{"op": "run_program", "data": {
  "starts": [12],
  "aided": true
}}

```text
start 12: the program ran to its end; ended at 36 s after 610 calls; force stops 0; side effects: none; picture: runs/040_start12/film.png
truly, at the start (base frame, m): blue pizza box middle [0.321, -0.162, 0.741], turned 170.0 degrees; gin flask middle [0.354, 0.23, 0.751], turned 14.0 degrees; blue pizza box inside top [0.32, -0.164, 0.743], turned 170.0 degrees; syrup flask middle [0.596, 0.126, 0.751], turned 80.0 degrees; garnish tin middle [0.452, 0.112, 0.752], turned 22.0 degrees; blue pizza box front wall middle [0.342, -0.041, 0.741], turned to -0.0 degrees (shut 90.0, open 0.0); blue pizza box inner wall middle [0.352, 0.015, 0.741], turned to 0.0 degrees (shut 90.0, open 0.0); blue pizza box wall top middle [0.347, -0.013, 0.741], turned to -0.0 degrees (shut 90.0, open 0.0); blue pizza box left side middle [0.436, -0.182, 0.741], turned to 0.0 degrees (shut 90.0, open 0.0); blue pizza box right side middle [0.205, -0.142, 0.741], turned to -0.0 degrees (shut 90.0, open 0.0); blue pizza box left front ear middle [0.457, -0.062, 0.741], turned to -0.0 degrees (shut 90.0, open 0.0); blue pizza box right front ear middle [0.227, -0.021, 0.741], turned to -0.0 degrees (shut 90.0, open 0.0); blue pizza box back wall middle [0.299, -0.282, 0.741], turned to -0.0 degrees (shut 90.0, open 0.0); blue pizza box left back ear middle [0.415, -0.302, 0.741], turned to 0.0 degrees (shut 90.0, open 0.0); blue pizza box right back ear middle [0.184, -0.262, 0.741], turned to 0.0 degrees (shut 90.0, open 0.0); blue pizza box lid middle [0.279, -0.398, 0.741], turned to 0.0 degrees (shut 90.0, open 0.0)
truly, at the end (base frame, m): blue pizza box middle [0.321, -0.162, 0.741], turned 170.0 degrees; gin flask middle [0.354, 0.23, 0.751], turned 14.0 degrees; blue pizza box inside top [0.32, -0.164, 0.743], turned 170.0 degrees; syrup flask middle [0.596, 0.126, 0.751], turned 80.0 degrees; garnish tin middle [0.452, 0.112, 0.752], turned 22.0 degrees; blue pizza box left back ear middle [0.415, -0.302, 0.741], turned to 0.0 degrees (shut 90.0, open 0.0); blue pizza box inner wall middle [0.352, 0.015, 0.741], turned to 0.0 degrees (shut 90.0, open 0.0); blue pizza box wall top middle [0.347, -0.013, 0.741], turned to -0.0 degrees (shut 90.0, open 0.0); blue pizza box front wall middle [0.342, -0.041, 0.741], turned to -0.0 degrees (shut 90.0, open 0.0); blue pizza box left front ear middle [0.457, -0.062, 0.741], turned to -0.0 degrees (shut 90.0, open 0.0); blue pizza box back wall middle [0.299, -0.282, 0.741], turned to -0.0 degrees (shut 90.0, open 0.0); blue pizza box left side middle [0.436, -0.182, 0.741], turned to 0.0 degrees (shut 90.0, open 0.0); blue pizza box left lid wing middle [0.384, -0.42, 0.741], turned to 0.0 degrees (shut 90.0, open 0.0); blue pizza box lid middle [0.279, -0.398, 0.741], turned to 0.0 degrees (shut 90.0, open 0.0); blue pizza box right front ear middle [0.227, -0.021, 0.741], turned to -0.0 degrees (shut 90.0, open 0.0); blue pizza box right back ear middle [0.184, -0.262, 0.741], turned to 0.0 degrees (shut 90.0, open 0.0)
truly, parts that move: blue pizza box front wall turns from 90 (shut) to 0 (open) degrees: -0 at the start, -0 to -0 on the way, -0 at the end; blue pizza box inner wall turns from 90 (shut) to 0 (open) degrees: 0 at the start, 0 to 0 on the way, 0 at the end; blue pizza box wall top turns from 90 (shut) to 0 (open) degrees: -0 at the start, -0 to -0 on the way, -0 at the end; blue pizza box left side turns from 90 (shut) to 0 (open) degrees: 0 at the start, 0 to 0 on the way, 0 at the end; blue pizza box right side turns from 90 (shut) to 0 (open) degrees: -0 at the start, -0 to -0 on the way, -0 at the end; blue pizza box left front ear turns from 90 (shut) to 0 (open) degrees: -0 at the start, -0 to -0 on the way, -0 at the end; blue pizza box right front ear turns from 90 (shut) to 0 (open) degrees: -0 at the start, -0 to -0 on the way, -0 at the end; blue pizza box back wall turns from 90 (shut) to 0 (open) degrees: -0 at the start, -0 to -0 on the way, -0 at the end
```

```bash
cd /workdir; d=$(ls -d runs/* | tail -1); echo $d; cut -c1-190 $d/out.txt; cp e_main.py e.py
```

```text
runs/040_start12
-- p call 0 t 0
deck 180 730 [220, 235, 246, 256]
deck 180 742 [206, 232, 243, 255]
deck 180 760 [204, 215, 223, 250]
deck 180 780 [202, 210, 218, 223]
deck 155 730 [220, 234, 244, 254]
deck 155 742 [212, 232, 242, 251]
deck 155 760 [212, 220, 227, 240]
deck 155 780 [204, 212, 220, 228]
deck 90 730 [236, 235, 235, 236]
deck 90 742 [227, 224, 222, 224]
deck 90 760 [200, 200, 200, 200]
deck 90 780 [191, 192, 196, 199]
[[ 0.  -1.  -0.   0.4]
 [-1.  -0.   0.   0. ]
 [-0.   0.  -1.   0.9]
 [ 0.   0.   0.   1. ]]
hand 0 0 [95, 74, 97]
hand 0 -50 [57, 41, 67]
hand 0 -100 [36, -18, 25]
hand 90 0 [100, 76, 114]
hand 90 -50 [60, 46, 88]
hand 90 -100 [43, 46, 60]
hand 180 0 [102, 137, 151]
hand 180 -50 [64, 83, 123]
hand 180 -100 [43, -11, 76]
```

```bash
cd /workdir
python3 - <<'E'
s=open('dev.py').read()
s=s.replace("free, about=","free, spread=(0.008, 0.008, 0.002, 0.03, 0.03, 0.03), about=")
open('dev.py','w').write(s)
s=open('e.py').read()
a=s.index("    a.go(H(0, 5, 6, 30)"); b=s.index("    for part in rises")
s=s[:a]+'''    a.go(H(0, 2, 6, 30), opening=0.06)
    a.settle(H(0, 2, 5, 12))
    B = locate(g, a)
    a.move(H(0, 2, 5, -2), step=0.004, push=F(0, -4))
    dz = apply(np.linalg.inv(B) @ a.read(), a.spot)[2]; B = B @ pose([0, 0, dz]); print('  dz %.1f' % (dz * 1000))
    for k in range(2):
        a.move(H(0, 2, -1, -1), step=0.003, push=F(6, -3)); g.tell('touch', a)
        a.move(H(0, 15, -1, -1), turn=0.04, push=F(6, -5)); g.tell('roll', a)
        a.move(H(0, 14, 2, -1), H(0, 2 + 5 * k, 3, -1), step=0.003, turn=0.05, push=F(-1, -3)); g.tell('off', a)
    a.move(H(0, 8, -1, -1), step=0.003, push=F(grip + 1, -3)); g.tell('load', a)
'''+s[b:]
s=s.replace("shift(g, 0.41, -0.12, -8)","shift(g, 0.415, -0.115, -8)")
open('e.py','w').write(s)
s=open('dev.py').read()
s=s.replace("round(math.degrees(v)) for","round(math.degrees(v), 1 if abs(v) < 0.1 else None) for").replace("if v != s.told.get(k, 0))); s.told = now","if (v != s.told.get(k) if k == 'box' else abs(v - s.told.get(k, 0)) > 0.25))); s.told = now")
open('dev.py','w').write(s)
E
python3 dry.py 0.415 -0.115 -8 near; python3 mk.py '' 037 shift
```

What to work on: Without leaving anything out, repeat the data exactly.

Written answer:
{"op": "run_program", "data": {
  "starts": [12],
  "aided": true
}}

```text
start 12: the program ran to its end; ended at 36 s after 610 calls; force stops 0; side effects: none; picture: runs/040_start12/film.png
truly, at the start (base frame, m): blue pizza box middle [0.321, -0.162, 0.741], turned 170.0 degrees; gin flask middle [0.354, 0.23, 0.751], turned 14.0 degrees; blue pizza box inside top [0.32, -0.164, 0.743], turned 170.0 degrees; syrup flask middle [0.596, 0.126, 0.751], turned 80.0 degrees; garnish tin middle [0.452, 0.112, 0.752], turned 22.0 degrees; blue pizza box front wall middle [0.342, -0.041, 0.741], turned to -0.0 degrees (shut 90.0, open 0.0); blue pizza box inner wall middle [0.352, 0.015, 0.741], turned to 0.0 degrees (shut 90.0, open 0.0); blue pizza box wall top middle [0.347, -0.013, 0.741], turned to -0.0 degrees (shut 90.0, open 0.0); blue pizza box left side middle [0.436, -0.182, 0.741], turned to 0.0 degrees (shut 90.0, open 0.0); blue pizza box right side middle [0.205, -0.142, 0.741], turned to -0.0 degrees (shut 90.0, open 0.0); blue pizza box left front ear middle [0.457, -0.062, 0.741], turned to -0.0 degrees (shut 90.0, open 0.0); blue pizza box right front ear middle [0.227, -0.021, 0.741], turned to -0.0 degrees (shut 90.0, open 0.0); blue pizza box back wall middle [0.299, -0.282, 0.741], turned to -0.0 degrees (shut 90.0, open 0.0); blue pizza box left back ear middle [0.415, -0.302, 0.741], turned to 0.0 degrees (shut 90.0, open 0.0); blue pizza box right back ear middle [0.184, -0.262, 0.741], turned to 0.0 degrees (shut 90.0, open 0.0); blue pizza box lid middle [0.279, -0.398, 0.741], turned to 0.0 degrees (shut 90.0, open 0.0)
truly, at the end (base frame, m): blue pizza box middle [0.321, -0.162, 0.741], turned 170.0 degrees; gin flask middle [0.354, 0.23, 0.751], turned 14.0 degrees; blue pizza box inside top [0.32, -0.164, 0.743], turned 170.0 degrees; syrup flask middle [0.596, 0.126, 0.751], turned 80.0 degrees; garnish tin middle [0.452, 0.112, 0.752], turned 22.0 degrees; blue pizza box left back ear middle [0.415, -0.302, 0.741], turned to 0.0 degrees (shut 90.0, open 0.0); blue pizza box inner wall middle [0.352, 0.015, 0.741], turned to 0.0 degrees (shut 90.0, open 0.0); blue pizza box wall top middle [0.347, -0.013, 0.741], turned to -0.0 degrees (shut 90.0, open 0.0); blue pizza box front wall middle [0.342, -0.041, 0.741], turned to -0.0 degrees (shut 90.0, open 0.0); blue pizza box left front ear middle [0.457, -0.062, 0.741], turned to -0.0 degrees (shut 90.0, open 0.0); blue pizza box back wall middle [0.299, -0.282, 0.741], turned to -0.0 degrees (shut 90.0, open 0.0); blue pizza box left side middle [0.436, -0.182, 0.741], turned to 0.0 degrees (shut 90.0, open 0.0); blue pizza box left lid wing middle [0.384, -0.42, 0.741], turned to 0.0 degrees (shut 90.0, open 0.0); blue pizza box lid middle [0.279, -0.398, 0.741], turned to 0.0 degrees (shut 90.0, open 0.0); blue pizza box right front ear middle [0.227, -0.021, 0.741], turned to -0.0 degrees (shut 90.0, open 0.0); blue pizza box right back ear middle [0.184, -0.262, 0.741], turned to 0.0 degrees (shut 90.0, open 0.0)
truly, parts that move: blue pizza box front wall turns from 90 (shut) to 0 (open) degrees: -0 at the start, -0 to -0 on the way, -0 at the end; blue pizza box inner wall turns from 90 (shut) to 0 (open) degrees: 0 at the start, 0 to 0 on the way, 0 at the end; blue pizza box wall top turns from 90 (shut) to 0 (open) degrees: -0 at the start, -0 to -0 on the way, -0 at the end; blue pizza box left side turns from 90 (shut) to 0 (open) degrees: 0 at the start, 0 to 0 on the way, 0 at the end; blue pizza box right side turns from 90 (shut) to 0 (open) degrees: -0 at the start, -0 to -0 on the way, -0 at the end; blue pizza box left front ear turns from 90 (shut) to 0 (open) degrees: -0 at the start, -0 to -0 on the way, -0 at the end; blue pizza box right front ear turns from 90 (shut) to 0 (open) degrees: -0 at the start, -0 to -0 on the way, -0 at the end; blue pizza box back wall turns from 90 (shut) to 0 (open) degrees: -0 at the start, -0 to -0 on the way, -0 at the end
```

```bash
cd /workdir; d=$(ls -d runs/* | tail -1); echo $d; cut -c1-190 $d/out.txt; cp e_main.py e.py
```

```text
runs/040_start12
-- p call 0 t 0
deck 180 730 [220, 235, 246, 256]
deck 180 742 [206, 232, 243, 255]
deck 180 760 [204, 215, 223, 250]
deck 180 780 [202, 210, 218, 223]
deck 155 730 [220, 234, 244, 254]
deck 155 742 [212, 232, 242, 251]
deck 155 760 [212, 220, 227, 240]
deck 155 780 [204, 212, 220, 228]
deck 90 730 [236, 235, 235, 236]
deck 90 742 [227, 224, 222, 224]
deck 90 760 [200, 200, 200, 200]
deck 90 780 [191, 192, 196, 199]
[[ 0.  -1.  -0.   0.4]
 [-1.  -0.   0.   0. ]
 [-0.   0.  -1.   0.9]
 [ 0.   0.   0.   1. ]]
hand 0 0 [95, 74, 97]
hand 0 -50 [57, 41, 67]
hand 0 -100 [36, -18, 25]
hand 90 0 [100, 76, 114]
hand 90 -50 [60, 46, 88]
hand 90 -100 [43, 46, 60]
hand 180 0 [102, 137, 151]
hand 180 -50 [64, 83, 123]
hand 180 -100 [43, -11, 76]
```

```bash
cd /workdir
python3 - <<'E'
s=open('dev.py').read()
s=s.replace("free, about=","free, spread=(0.008, 0.008, 0.002, 0.03, 0.03, 0.03), about=")
open('dev.py','w').write(s)
s=open('e.py').read()
a=s.index("    a.go(H(0, 5, 6, 30)"); b=s.index("    for part in rises")
s=s[:a]+'''    a.go(H(0, 2, 6, 30), opening=0.06)
    a.settle(H(0, 2, 5, 12))
    B = locate(g, a)
    a.move(H(0, 2, 5, -2), step=0.004, push=F(0, -4))
    dz = apply(np.linalg.inv(B) @ a.read(), a.spot)[2]; B = B @ pose([0, 0, dz]); print('  dz %.1f' % (dz * 1000))
    for k in range(2):
        a.move(H(0, 2, -1, -1), step=0.003, push=F(6, -3)); g.tell('touch', a)
        a.move(H(0, 15, -1, -1), turn=0.04, push=F(6, -5)); g.tell('roll', a)
        a.move(H(0, 14, 2, -1), H(0, 2 + 5 * k, 3, -1), step=0.003, turn=0.05, push=F(-1, -3)); g.tell('off', a)
    a.move(H(0, 8, -1, -1), step=0.003, push=F(grip + 1, -3)); g.tell('load', a)
'''+s[b:]
s=s.replace("shift(g, 0.41, -0.12, -8)","shift(g, 0.415, -0.115, -8)")
open('e.py','w').write(s)
s=open('dev.py').read()
s=s.replace("round(math.degrees(v)) for","round(math.degrees(v), 1 if abs(v) < 0.1 else None) for").replace("if v != s.told.get(k, 0))); s.told = now","if (v != s.told.get(k) if k == 'box' else abs(v - s.told.get(k, 0)) > 0.25))); s.told = now")
open('dev.py','w').write(s)
E
python3 dry.py 0.415 -0.115 -8 near; python3 mk.py '' 037 shift
```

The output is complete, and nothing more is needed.